Faculty Openings (October 2017)

The School of Engineering and Applied Science at the University of Pennsylvania initiated a period of significant growth in 2015 that has resulted in 30 new faculty hires of which four are in the Department of Materials Science and Engineering.  The department is continuing this aggressive, multi-year hiring effort by seeking a tenure-track assistant professor.  Exceptional applicants for tenured associate and full professor positions may also be considered.

Applicants from all materials-related research areas are invited to apply, especially those with expertise in (1) materials for health sciences, (2) electronic materials, and (3) structural materials.  Additional descriptions of these research areas is given below.

Review of applications will begin immediately with a deadline of January 2, 2018.

Applications must be submitted online and include a cover letter, a complete curriculum vitae, a short (5 page limit) research statement, a teaching statement and the names of three references (with contact information) who could provide letters of recommendation.
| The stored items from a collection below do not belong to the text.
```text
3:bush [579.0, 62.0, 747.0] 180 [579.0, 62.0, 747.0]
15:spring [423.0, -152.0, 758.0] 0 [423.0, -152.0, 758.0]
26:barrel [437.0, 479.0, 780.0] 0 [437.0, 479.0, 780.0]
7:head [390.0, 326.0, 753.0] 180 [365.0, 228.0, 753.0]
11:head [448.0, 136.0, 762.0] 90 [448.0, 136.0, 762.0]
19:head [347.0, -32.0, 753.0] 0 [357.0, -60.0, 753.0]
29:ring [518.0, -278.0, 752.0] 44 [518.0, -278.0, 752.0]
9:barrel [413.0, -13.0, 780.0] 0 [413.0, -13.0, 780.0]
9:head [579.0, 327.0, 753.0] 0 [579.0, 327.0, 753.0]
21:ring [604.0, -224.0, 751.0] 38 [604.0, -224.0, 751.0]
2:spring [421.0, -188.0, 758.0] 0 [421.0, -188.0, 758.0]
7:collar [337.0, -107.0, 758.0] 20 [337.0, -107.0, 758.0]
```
The cover letter should describe the applicant’s most significant scientific accomplishment as a graduate student and as a postdoc, the applicant‘s overall goals/vision for a research program at Penn, and the experience and qualifications that make the applicant particularly well-suited to achieve those goals.  For important context consider the School of Engineering and Applied Science’s strategic plan.

The University of Pennsylvania is an affirmative action/equal opportunity employer. All qualified applicants will receive consideration for employment and will not be discriminated against on the basis of race, color, religion, sex, sexual orientation, gender identity, creed, national or ethnic origin, citizenship status, age, disability, veteran status, or any other characteristic protected by law.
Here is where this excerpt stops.